Justice Elena Kagan, writing for the court, said the Federal Meat Inspection Act, which regulates slaughterhouses, pre-empted the California law, which requires the immediate euthanasia of “downer” animals and bars their slaughter or sale.
The state law was enacted in response to undercover videos released in 2008 by the Humane Society of the United States. They showed, as Justice Kagan put it, “workers at a slaughterhouse in California dragging, kicking and electroshocking sick and disabled cows in an effort to move them.”
The federal law, enacted in 1906 in the wake of Upton Sinclair’s “The Jungle,” a book that exposed conditions in the meatpacking industry, allows federal meat inspectors to decide what is to be done with animals that cannot walk, and it says that states may not impose additional or different requirements. Federal inspectors sometimes determine that the animals may be revived and slaughtered, and they sometimes order animals to be kept alive long enough to inspect them for contagious diseases.
The federal law prohibits states from enforcing requirements concerning “premises, facilities and operations” that are “in addition to or different from” those in federal law. That provision, Justice Kagan wrote, doomed the state law.
“Where under federal law a slaughterhouse may take one course of action in handling a nonambulatory pig,” she wrote, “under state the law the slaughterhouse must take another.”
Justice Kagan calculated that 100,000 to one million pigs become unable to walk after they are delivered to slaughterhouses in the United States each year, based on statistics in a 2006 article in Pork Magazine called “Fatigued Pigs: The Final Link.”

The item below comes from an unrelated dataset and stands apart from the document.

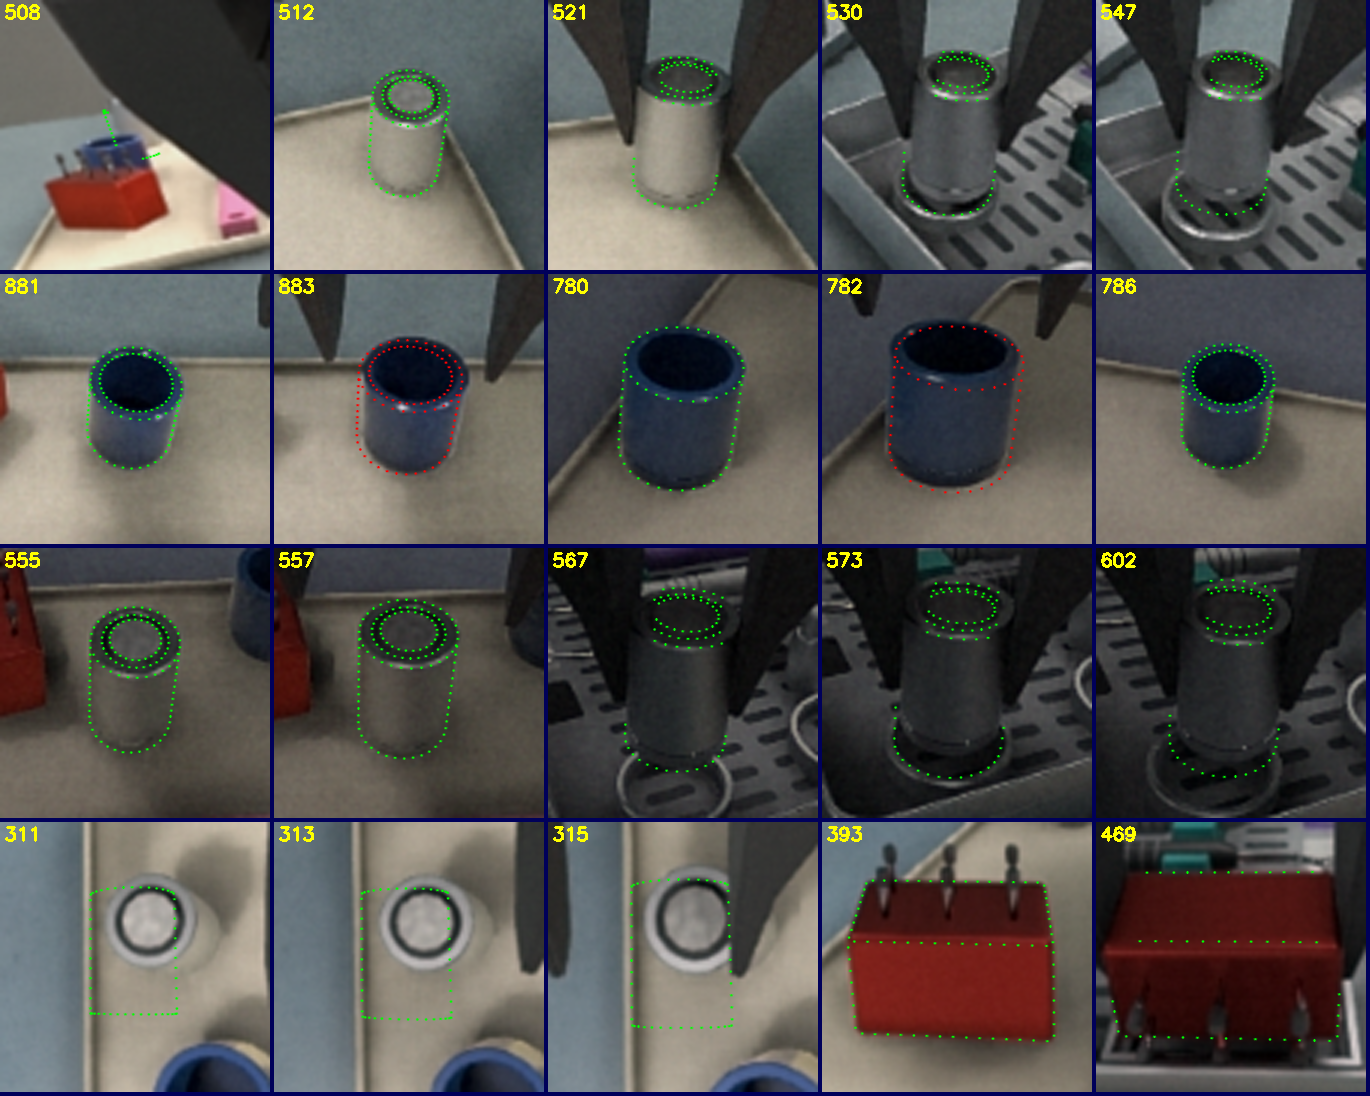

The United States Court of Appeals for the Ninth Circuit, in San Francisco, ruled that there was no conflict between the California law and the federal one because the state had merely disqualified certain kinds of animals from being used for food. “States aren’t limited to excluding animals from slaughter on a species-wide basis,” Chief Judge Alex Kozinski wrote for a unanimous three-judge panel of the court. “States are free to decide which animals may be turned into meat.”
Justice Kagan briskly rejected that analysis. “We think not,” she wrote.
It is one thing to prohibit the slaughter of, say, horses generally, she reasoned, because such a ban “works at a remove from the sites and activities” that the federal law governs. The state law concerning animals that cannot walk, by contrast, she wrote, “reaches into the slaughterhouse’s facilities and affects its daily activities.”
The case, National Meat Association v. Harris, No. 10-224, was brought by a trade association, which was supported in the Supreme Court by the federal government.